Study of Direct Injection Fuel Delivery in a Spark-Ignited Natural Gas Engine

Abstract

Large bore, natural gas two-stroke engines form a vital backbone of the pipeline industry. With current green initiatives and governmental pushes to reduce harmful emissions, such as oxides of nitrogen (NOx) and hydrocarbons (HC), the need to continually improve the performance of an ageing compressor engine fleet is critical. A practical way to reduce NOx and HC emissions has been to pursue increasingly lean fuel to air ratio ignition limits, but lean mixtures are exceptionally hard to ignite and result in frequent misfires. Misfires produce high levels of harmful emissions, introducing a multitude of complexities related to engine stability and reliable operation. Building understanding of why these mixtures are difficult to ignite, or conversely, how to take a lean mixture and make it easier and more reliable to burn, is critical to enabling more restrictively lean engine operation. This study sought to simulate a full crank cycle of the Ajax E-565, a single cylinder, large bore natural gas two-stroke similar to those of the pipeline industry. To accomplish this, a computational fluid dynamic simulation of the engine was built in commercial software Converge CFD, then validated against experimentally measured datasets at a variety of spark timings. After successful validation, the performance impact of manipulating a low pressure system that delivers fuel directly into the engine cylinder was studied. This was examined by first lengthening the duration of fuel injection compared to standard baseline, then shortening the injection.
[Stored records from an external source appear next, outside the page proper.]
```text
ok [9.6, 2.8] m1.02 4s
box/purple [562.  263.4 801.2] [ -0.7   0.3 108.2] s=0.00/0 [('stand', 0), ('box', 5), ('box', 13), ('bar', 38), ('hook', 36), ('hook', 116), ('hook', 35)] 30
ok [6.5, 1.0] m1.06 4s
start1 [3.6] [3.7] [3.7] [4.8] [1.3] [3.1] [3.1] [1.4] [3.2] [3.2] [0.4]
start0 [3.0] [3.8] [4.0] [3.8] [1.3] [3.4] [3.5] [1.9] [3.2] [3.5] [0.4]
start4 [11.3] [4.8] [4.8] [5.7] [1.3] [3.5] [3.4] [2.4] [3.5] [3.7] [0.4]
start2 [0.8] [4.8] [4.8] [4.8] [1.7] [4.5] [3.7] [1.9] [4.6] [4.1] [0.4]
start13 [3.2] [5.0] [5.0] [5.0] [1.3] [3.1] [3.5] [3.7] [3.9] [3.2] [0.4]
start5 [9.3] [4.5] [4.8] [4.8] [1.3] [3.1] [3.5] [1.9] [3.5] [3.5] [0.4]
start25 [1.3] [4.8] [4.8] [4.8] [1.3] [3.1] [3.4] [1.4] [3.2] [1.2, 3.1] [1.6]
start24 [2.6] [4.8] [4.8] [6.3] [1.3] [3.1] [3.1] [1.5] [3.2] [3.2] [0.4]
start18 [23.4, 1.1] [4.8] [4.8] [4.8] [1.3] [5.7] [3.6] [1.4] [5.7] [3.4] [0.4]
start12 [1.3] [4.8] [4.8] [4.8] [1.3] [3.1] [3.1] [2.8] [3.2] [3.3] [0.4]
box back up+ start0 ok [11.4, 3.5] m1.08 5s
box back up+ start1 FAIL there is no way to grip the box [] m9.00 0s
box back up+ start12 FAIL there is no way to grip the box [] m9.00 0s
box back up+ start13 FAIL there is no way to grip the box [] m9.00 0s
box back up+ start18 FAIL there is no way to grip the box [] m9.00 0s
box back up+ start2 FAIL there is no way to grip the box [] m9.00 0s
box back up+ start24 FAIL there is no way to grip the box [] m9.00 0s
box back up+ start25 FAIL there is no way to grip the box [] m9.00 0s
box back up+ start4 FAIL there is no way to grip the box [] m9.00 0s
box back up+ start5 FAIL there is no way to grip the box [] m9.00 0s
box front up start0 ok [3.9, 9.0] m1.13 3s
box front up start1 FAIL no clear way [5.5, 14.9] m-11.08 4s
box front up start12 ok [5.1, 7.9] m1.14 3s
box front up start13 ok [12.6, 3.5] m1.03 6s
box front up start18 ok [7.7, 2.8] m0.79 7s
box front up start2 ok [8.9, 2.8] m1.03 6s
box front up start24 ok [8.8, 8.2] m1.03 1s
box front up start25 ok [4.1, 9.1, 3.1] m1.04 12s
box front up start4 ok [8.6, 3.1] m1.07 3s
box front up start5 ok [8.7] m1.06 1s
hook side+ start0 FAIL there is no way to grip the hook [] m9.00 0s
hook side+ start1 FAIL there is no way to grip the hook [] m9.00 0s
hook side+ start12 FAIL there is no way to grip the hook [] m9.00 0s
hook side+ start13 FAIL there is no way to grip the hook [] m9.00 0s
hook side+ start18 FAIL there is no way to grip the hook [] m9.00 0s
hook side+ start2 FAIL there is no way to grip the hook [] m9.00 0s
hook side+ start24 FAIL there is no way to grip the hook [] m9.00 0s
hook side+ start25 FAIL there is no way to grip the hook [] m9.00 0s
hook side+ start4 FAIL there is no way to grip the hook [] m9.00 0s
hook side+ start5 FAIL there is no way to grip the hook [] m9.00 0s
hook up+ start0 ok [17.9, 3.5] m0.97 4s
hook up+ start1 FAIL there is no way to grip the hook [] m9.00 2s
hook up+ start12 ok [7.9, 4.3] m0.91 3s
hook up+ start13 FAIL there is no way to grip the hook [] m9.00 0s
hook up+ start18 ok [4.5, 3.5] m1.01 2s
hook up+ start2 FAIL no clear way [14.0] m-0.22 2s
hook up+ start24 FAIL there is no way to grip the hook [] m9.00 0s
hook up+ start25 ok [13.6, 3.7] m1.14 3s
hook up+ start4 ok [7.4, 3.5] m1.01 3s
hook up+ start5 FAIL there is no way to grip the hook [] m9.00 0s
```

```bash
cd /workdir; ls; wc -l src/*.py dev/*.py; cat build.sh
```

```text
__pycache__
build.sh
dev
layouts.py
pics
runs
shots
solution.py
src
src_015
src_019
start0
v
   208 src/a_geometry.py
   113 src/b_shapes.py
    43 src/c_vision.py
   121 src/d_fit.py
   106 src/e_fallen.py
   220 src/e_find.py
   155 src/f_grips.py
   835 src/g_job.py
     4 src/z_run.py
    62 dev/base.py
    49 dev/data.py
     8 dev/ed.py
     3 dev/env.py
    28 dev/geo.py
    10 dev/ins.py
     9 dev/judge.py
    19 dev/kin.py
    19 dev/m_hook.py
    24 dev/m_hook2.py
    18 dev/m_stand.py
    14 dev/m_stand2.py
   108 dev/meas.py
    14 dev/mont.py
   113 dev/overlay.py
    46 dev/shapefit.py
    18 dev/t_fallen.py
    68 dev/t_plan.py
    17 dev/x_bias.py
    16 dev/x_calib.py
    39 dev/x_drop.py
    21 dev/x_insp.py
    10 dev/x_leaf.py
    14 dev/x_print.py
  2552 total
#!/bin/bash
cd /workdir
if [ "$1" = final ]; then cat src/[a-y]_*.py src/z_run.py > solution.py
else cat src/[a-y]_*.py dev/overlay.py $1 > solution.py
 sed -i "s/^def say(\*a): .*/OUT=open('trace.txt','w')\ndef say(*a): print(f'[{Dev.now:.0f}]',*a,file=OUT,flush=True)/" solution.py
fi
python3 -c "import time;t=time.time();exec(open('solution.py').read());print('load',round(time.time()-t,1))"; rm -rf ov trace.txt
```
Global equivalence ratio (ER) was maintained as a constant by varying fuel header pressures to iii compensate for the altered injection durations. Finally, the best performing injection parameters were tested at progressively lower fuel header pressures until misfire to analyze fuel and performance benefits. Overall, the highest cylinder pressure and lowest fuel consumption was obtained by decreasing the fuel injection period and using higher fuel injection pressures. Injection pressures should be held as high as possible without impinging upon the cylinder walls and piston or over-penetrating the scavenging loop flow field.